During the year ended December 31, 2024, we incurred professional fees of $786,338 compared to $462,989 for the year ended December 31, 2023, an increase of $323,349 year over year. The year over year increase relates to additional legal, audit, and accounting fees incurred to facilitate the Company's efforts to go public and financings undertaken in 2024, as well as to fulfill the Company's increased reporting obligations as a result of completing Regulation A Tier 2 Offerings during 2024.

Rent expense

During the year ended December 31, 2024, we incurred rent expense of $294,611 compared to $210,893 for the year ended December 31, 2023, an increase of $83,718 year over year. The Company entered into a new short-term lease for office spaces commencing fiscal 2024.

Repairs and maintenance

During the year ended December 31, 2024, we incurred repair and maintenance expenses of $44,504 compared to $102,714 for the year ended December 31, 2023, a decrease of $58,210 year over year. The decrease is due to certain savings on repairs and spare parts realized in the current year.

Travel and entertainment

During the year ended December 31, 2024, we incurred travel and entertainment expenditures of $231,207 compared to $598,833 for the year ended December 31, 2023, a decrease of $367,626 year over year. During the year ended December 31, 2023, the Company was actively travelling and entertaining prospective investors.

Amortization of debt discount

During the year ended December 31, 2024, the Company recognized amortization of the discount on its convertible debt was $1,777,505, compared to $656,524 for the year ended December 31, 2023, an increase of $1,120,981 year over year. The discount on the convertible debt relates to the fair value of the conversion option, which is bifurcated, and the transaction costs incurred for the financing and is amortized over the term of the convertible debt. The increase year over year reflects the various new issuance of convertible debt throughout fiscal 2023 and 2024.

Change in fair value of derivative liability

During the year ended December 31, 2024, the Company recorded a change in the fair value of its derivative liability of $1,642,697, compared to $64,261 for the year ended December 31, 2023. The derivative liability results from the conversion option on the Company's convertible debt which has been bifurcated as the number of shares to be issued upon conversion may vary.  The increase year over year is due to a number of inputs into the Monte Carlo valuation of the derivative liability, including the increasing valuation of shares of the Company.

Other income

During the year ended December 31, 2024, we earned other income of $234,900 compared to $349,330 for the year ended December 31, 2023, a decrease of $114,430 year over year. Other income consists of ancillary income earned for providing pilot training and equipment testing services, and varies with the availability of airspace, equipment and personnel.

Interest expense

During the year ended December 31, 2024, we incurred interest expense of $486,669 compared to $266,098 for the year ended December 31, 2023, an increase of $220,571 year over year. Interest expense consists of interest on convertible debentures of the Company which are carried at 5% per annum, and note payable to Space Florida which is carried at 3% per annum. The increase year over year is due to a larger convertible debenture balance outstanding during the year ended December 31, 2024.


Interest income

During the year ended December 31, 2024, we earned interest income of $66,323 compared to $50,419 for the year ended December 31, 2023, an increase of $15,904 year over year.

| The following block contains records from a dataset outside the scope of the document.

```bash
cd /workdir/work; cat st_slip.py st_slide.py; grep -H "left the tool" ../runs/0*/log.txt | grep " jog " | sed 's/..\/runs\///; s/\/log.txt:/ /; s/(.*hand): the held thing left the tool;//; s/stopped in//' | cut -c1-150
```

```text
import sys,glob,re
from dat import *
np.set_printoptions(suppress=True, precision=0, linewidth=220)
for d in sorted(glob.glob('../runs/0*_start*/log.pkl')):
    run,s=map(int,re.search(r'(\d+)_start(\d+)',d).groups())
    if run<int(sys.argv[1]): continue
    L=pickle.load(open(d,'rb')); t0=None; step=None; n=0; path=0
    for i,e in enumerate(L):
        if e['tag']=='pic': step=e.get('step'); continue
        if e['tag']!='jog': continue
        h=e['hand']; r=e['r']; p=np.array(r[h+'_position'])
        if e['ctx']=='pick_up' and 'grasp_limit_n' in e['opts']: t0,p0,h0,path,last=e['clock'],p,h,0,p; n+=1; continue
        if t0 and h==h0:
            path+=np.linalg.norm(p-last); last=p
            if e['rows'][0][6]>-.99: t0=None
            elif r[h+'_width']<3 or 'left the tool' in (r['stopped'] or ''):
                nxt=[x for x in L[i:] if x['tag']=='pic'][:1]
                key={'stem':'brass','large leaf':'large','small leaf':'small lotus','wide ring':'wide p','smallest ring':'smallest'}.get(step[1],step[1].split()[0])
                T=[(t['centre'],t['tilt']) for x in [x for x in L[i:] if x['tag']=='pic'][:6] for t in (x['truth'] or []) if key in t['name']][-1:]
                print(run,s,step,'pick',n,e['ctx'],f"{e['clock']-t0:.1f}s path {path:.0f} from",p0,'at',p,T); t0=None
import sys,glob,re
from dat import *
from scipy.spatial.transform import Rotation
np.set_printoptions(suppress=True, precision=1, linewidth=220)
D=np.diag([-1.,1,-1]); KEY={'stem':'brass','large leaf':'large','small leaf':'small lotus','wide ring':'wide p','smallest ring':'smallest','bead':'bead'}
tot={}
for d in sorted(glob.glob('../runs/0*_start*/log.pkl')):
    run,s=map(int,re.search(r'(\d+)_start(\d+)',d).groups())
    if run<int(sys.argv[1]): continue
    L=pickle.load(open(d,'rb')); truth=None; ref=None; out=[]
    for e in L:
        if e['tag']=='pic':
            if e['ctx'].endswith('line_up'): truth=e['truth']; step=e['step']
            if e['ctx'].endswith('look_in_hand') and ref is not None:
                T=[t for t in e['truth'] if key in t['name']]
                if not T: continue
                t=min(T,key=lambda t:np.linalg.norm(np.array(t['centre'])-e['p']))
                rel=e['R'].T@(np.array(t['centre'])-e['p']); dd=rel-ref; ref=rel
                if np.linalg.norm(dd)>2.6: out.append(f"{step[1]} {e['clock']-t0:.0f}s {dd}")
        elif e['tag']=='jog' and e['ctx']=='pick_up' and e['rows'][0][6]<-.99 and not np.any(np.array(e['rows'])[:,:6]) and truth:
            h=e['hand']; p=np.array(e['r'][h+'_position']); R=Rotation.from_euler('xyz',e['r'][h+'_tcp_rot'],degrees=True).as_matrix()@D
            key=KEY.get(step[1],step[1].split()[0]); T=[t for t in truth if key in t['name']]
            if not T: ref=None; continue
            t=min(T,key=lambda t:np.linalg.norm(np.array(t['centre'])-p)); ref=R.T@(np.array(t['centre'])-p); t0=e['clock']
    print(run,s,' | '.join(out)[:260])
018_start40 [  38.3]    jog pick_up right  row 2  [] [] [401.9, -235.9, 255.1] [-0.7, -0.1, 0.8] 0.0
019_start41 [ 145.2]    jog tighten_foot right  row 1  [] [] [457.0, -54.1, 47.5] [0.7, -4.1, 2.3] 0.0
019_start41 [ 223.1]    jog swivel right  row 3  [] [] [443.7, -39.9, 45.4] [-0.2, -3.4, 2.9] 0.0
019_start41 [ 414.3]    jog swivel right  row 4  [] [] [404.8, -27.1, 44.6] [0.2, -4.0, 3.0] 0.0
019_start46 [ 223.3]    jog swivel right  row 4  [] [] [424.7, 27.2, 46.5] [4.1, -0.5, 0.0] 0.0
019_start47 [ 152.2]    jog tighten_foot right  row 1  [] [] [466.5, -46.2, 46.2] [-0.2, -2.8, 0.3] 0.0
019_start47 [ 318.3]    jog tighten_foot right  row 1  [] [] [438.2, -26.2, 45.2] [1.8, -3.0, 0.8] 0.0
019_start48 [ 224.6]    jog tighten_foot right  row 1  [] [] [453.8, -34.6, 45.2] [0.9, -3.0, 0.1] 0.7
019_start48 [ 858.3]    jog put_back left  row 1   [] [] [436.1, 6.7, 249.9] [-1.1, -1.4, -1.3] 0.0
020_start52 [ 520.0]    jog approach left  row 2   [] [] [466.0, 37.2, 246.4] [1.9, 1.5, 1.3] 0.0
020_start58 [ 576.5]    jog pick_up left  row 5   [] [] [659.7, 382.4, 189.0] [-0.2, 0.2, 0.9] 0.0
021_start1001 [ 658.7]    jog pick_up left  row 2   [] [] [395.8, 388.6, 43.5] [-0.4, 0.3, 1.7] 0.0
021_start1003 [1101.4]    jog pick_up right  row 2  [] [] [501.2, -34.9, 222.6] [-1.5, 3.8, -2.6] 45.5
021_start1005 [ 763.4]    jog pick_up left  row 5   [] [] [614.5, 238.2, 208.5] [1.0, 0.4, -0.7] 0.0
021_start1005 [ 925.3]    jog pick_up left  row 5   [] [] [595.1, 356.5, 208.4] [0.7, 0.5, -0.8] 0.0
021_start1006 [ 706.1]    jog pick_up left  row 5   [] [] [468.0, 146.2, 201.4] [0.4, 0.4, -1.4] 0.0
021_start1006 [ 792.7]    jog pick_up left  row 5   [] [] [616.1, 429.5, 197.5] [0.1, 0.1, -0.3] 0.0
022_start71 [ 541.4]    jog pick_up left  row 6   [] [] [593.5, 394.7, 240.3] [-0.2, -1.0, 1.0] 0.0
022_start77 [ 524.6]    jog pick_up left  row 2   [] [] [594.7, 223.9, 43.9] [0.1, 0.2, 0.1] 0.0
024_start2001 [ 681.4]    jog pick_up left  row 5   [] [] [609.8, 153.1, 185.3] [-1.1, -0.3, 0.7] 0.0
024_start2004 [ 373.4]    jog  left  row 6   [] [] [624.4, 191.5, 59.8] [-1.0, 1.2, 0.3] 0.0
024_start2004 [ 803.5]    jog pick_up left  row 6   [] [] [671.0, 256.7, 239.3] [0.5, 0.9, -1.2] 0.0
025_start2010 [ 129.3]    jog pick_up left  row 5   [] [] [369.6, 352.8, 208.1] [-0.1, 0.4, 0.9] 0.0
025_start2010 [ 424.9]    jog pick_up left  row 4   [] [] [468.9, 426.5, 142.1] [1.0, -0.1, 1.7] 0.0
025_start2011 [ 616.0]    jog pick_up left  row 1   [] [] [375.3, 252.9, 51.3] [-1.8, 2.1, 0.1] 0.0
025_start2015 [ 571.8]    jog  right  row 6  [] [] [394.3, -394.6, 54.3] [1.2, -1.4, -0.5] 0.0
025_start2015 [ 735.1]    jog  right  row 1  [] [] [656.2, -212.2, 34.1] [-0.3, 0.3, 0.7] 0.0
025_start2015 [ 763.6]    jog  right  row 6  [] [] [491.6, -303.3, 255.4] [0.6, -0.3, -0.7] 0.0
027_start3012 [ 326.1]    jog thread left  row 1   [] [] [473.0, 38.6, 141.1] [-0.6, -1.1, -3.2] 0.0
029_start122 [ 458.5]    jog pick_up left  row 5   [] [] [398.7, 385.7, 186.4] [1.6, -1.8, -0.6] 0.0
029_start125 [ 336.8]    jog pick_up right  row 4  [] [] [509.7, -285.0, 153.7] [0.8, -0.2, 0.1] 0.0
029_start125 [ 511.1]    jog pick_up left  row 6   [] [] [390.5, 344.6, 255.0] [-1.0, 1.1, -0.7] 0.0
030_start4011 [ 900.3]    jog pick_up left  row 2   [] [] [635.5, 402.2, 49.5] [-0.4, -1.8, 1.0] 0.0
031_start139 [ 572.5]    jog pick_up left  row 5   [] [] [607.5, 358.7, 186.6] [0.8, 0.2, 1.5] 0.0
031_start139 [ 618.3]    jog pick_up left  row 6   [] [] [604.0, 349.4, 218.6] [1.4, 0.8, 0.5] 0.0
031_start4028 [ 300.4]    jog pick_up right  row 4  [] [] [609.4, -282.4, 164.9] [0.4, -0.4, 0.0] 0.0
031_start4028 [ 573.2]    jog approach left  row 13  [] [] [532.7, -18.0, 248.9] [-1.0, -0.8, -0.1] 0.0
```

Liquidity and Capital Resources

We continually monitor and manage cash flow to assess the liquidity necessary to fund operations and capital projects. We manage our capital resources and adjust them to take into account changes in economic conditions and the risk characteristics of the underlying assets. To maintain or adjust our capital resources, we may, where necessary, control the amount of working capital, pursue financing or manage the timing of our capital expenditures. As of December 31, 2024, we had a working capital deficit of $7,676,263 (current assets of $8,352,629, less current liabilities of $16,028,892) and as of December 31, 2023, we had a working capital deficit of $679,291 (current assets of $2,140,733, less current liabilities of $2,820,024).

Our continuing operations are dependent upon our ability to obtain debt or equity financing until such time that we achieve profitable operations. There can be no assurance that we will gain adequate market acceptance for our products or be able to generate sufficient gross margins to reach profitability.

Since our inception, we have incurred operating losses and have experienced negative cash flows from operations. We do not anticipate that cash on hand will be adequate to satisfy our obligations in the ordinary course of business over the next 12 months. Based on this assessment, we have material uncertainties about our business that may cast substantial doubt about our ability to continue as a going concern. Accordingly, our ability to continue as a going concern is dependent upon our ability to raise sufficient funds to pay ongoing operating expenditures and to meet our obligations. See further discussion related to our ability to continue as a going concern within "- Basis of Presentation Statement of compliance."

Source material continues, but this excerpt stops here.